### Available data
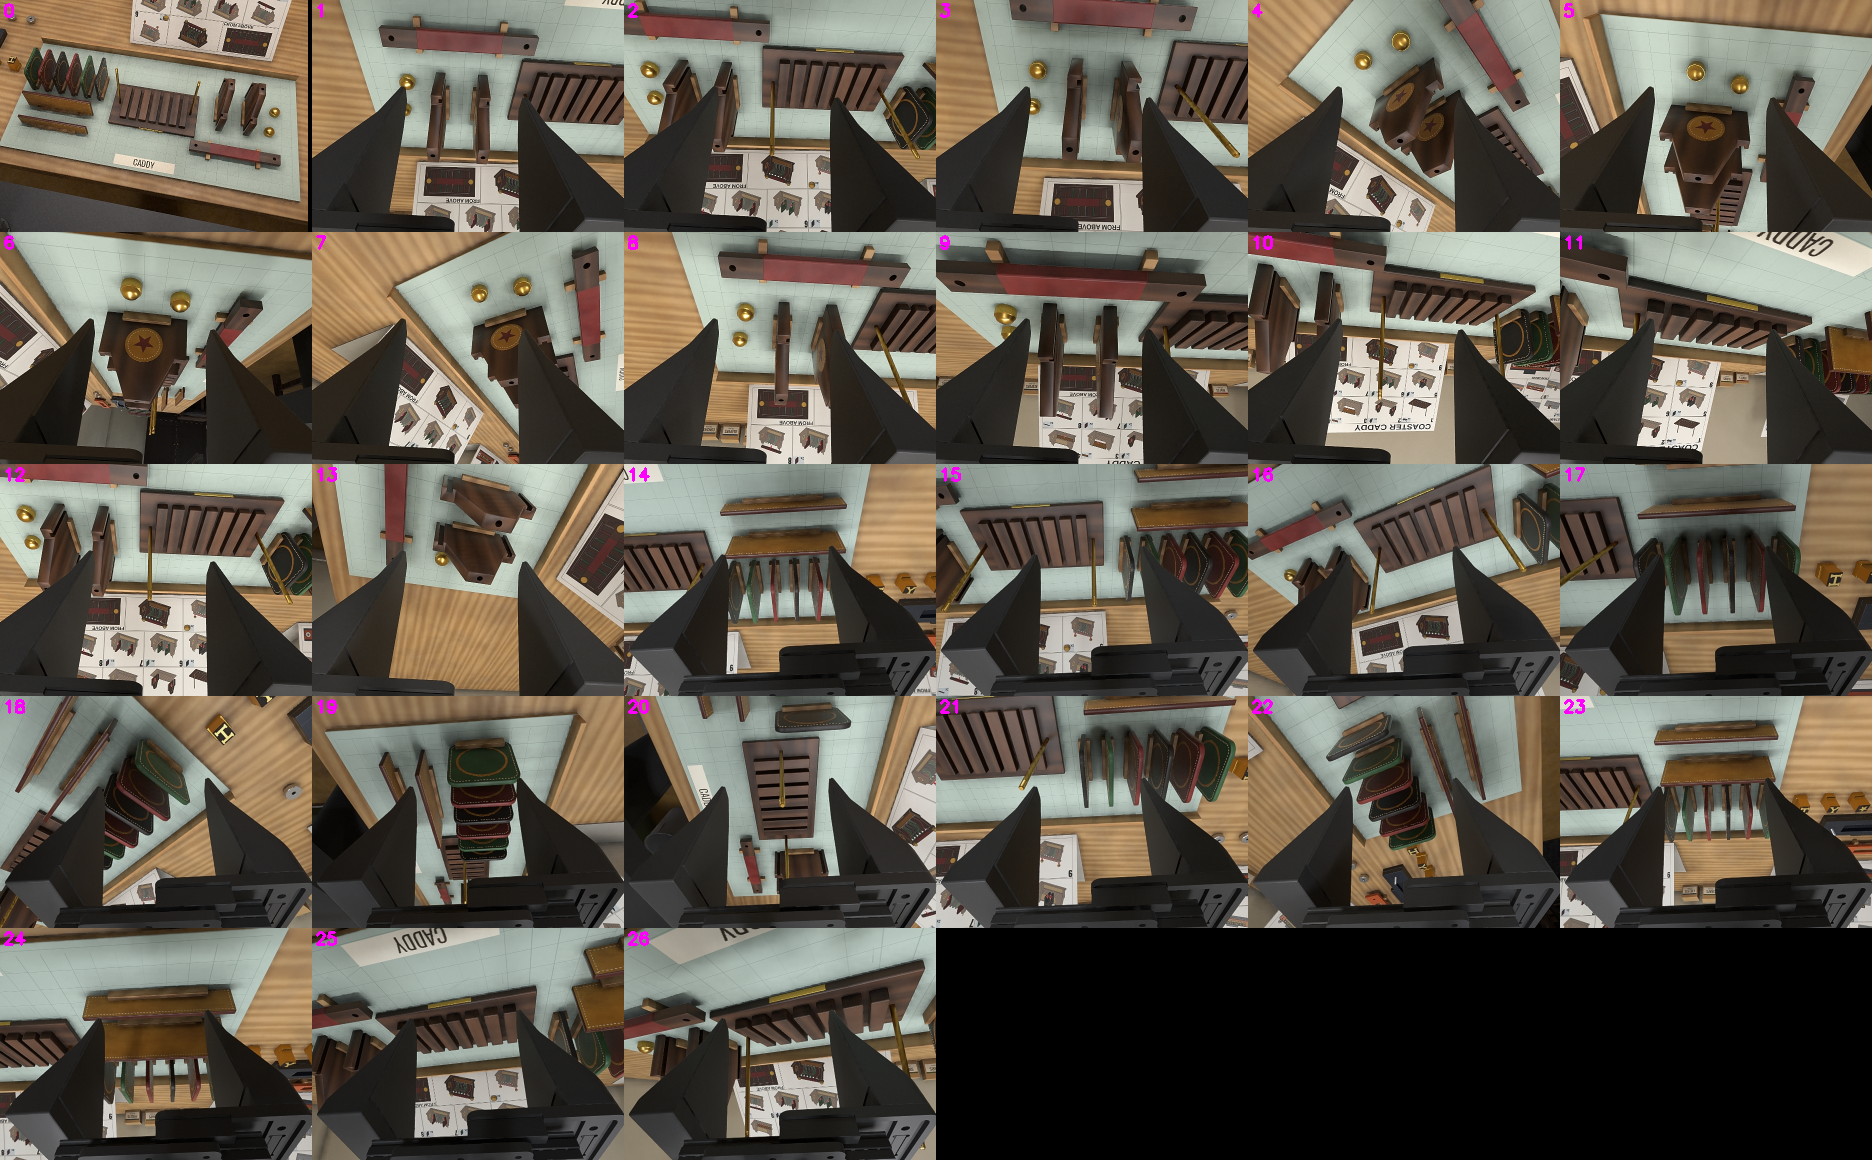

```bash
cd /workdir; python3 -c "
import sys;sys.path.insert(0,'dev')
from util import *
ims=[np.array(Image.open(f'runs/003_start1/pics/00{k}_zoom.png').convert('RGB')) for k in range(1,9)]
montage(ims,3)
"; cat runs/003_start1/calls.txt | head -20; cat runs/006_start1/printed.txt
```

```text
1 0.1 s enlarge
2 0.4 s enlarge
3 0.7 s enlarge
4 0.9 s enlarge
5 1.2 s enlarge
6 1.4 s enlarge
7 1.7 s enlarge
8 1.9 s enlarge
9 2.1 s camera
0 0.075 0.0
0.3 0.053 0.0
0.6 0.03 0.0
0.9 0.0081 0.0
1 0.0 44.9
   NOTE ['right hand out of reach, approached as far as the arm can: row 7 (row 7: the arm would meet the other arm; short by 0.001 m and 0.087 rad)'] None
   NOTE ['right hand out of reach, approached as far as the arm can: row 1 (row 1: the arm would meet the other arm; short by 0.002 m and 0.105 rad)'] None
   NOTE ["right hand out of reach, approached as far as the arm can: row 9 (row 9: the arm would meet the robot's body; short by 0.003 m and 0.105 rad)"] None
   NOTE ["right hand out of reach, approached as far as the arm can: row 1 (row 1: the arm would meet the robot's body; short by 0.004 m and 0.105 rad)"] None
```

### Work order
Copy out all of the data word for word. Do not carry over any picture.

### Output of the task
```bash
cd /workdir; python3 -c "
import sys;sys.path.insert(0,'dev')
from util import *
ims=[np.array(Image.open(f'runs/003_start1/pics/00{k}_zoom.png').convert('RGB')) for k in range(1,9)]
montage(ims,3)
"; cat runs/003_start1/calls.txt | head -20; cat runs/006_start1/printed.txt
```

```text
1 0.1 s enlarge
2 0.4 s enlarge
3 0.7 s enlarge
4 0.9 s enlarge
5 1.2 s enlarge
6 1.4 s enlarge
7 1.7 s enlarge
8 1.9 s enlarge
9 2.1 s camera
0 0.075 0.0
0.3 0.053 0.0
0.6 0.03 0.0
0.9 0.0081 0.0
1 0.0 44.9
   NOTE ['right hand out of reach, approached as far as the arm can: row 7 (row 7: the arm would meet the other arm; short by 0.001 m and 0.087 rad)'] None
   NOTE ['right hand out of reach, approached as far as the arm can: row 1 (row 1: the arm would meet the other arm; short by 0.002 m and 0.105 rad)'] None
   NOTE ["right hand out of reach, approached as far as the arm can: row 9 (row 9: the arm would meet the robot's body; short by 0.003 m and 0.105 rad)"] None
   NOTE ["right hand out of reach, approached as far as the arm can: row 1 (row 1: the arm would meet the robot's body; short by 0.004 m and 0.105 rad)"] None
```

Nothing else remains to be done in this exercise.